VDMA legt Studie vor

Die Impuls-Stiftung des VDMA legt die Studie „Strategien des chinesischen Wettbewerbs und Implikationen für den deutschen Maschinenbau” vor. China hat im 12. Fünfjahresplan als Ziel formuliert, “High-end Produktionsausrüstungen” zu entwickeln.

14. März 2014

„Diese Entwicklungen müssen wir sehr ernst nehmen und auch sehen, welche Konsequenzen sich daraus für den deutschen Maschinenbau ergeben“, erklärte VDMA-Präsident Dr.

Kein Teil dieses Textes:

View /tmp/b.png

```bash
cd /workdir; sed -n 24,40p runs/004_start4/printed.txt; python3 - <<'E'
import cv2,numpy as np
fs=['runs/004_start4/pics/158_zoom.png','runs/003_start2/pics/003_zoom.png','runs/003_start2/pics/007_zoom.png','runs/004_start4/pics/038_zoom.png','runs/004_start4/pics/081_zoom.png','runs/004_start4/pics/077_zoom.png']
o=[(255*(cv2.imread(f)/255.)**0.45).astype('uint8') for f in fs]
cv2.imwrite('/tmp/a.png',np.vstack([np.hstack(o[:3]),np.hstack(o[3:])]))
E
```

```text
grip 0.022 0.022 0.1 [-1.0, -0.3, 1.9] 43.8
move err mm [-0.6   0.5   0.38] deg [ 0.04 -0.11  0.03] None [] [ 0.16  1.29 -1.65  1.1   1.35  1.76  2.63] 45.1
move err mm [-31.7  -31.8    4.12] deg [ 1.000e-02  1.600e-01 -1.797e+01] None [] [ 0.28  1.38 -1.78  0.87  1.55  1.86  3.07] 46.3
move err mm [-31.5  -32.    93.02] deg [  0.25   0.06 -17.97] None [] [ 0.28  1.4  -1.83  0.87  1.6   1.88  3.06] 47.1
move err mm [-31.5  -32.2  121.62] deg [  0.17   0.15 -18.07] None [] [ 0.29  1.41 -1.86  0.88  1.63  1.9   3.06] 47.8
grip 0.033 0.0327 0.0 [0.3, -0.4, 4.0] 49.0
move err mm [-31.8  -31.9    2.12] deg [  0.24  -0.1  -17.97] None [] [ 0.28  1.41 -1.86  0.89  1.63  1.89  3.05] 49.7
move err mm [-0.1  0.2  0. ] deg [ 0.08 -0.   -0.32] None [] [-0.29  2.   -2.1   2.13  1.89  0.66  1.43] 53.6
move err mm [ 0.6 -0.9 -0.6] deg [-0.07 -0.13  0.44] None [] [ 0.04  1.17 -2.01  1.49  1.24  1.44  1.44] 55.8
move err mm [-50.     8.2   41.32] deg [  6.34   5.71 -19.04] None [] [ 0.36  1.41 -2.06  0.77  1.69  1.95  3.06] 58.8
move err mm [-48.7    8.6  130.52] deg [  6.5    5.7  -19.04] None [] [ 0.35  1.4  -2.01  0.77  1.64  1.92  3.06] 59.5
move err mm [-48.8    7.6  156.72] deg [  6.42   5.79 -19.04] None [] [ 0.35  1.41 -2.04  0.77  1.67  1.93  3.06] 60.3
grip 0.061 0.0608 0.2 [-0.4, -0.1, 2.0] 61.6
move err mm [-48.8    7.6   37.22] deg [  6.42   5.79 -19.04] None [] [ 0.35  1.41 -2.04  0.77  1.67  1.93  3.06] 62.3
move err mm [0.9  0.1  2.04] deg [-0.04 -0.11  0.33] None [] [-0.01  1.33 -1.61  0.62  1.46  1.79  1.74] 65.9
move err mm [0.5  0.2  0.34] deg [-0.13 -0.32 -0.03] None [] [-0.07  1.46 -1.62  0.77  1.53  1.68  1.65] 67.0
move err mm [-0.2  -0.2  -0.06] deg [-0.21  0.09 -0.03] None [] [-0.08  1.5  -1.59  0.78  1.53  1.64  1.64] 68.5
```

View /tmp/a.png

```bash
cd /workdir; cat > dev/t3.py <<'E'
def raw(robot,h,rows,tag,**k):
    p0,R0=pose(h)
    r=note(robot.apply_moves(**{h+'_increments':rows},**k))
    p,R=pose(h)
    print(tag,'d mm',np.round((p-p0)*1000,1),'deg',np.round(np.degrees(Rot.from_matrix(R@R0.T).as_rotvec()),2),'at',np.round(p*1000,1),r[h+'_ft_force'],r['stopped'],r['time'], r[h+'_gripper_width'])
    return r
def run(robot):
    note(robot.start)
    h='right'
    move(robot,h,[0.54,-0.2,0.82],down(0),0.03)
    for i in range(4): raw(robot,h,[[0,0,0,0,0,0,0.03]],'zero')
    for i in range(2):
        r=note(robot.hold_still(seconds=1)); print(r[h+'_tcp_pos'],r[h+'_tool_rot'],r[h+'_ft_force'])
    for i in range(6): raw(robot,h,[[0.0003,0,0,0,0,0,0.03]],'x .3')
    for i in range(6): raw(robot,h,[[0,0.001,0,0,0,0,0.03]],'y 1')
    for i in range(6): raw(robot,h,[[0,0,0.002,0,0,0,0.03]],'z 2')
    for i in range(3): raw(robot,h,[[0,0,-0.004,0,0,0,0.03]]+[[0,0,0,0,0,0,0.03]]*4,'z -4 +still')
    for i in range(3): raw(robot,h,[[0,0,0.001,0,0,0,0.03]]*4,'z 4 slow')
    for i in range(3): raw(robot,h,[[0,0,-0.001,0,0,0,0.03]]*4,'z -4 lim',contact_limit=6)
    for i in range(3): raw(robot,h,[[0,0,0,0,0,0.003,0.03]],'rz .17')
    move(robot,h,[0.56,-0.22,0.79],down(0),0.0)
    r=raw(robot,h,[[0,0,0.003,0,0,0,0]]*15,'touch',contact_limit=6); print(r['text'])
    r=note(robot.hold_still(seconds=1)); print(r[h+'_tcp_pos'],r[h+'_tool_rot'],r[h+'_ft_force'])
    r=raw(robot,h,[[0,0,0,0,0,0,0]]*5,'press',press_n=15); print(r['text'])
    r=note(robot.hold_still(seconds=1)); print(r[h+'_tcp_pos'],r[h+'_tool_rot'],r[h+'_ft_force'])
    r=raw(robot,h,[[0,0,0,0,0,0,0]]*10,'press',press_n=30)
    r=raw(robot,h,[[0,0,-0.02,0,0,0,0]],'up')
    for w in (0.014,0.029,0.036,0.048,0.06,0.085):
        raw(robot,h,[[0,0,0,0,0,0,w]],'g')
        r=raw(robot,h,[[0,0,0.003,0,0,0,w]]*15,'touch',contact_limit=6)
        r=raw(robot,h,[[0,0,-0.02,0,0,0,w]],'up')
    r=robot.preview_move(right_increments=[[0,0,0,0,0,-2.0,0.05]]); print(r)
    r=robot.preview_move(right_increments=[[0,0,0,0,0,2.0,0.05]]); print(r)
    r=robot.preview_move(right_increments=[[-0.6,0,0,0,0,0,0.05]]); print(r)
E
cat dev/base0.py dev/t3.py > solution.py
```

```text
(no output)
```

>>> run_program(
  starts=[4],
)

Reinhold Festge anlässlich der Vorstellung der Studie der Impuls-Stiftung des VDMA „Strategien des chinesischen Wettbewerbs und Implikationen für den deutschen Maschinenbau”.

Die Impuls-Stiftung des VDMA hatte EAC-Euro Asia Consulting beauftragt, die Strategien des chinesischen Wettbewerbs in acht Sparten des Maschinenbaus (Werkzeugmaschinen, Textilmaschinen, Thermoprozesstechnik, Kompressoren, Druckluft- und Vakuumtechnik, Pumpen, Holzbearbeitungsmaschinen, Gießereimaschinen sowie Hütten- und Walzwerkeinrichtungen) entlang der Wertschöpfungskette genauer zu analysieren.

Laut Impuls-Studie planen mehr als die Hälfte der Chinesischen Wettbewerber einen gezielten Ausbau der Exportaktivitäten in den nächsten fünf Jahren. In der „ersten Welle“ stehen südostasiatische Exportmärkte und Indien im Fokus. Ab 2015 sollen in einer „zweiten Welle“ auch Europa und Amerika mit Maschinentechnologien aus dem mittleren Marktsegment penetriert werden.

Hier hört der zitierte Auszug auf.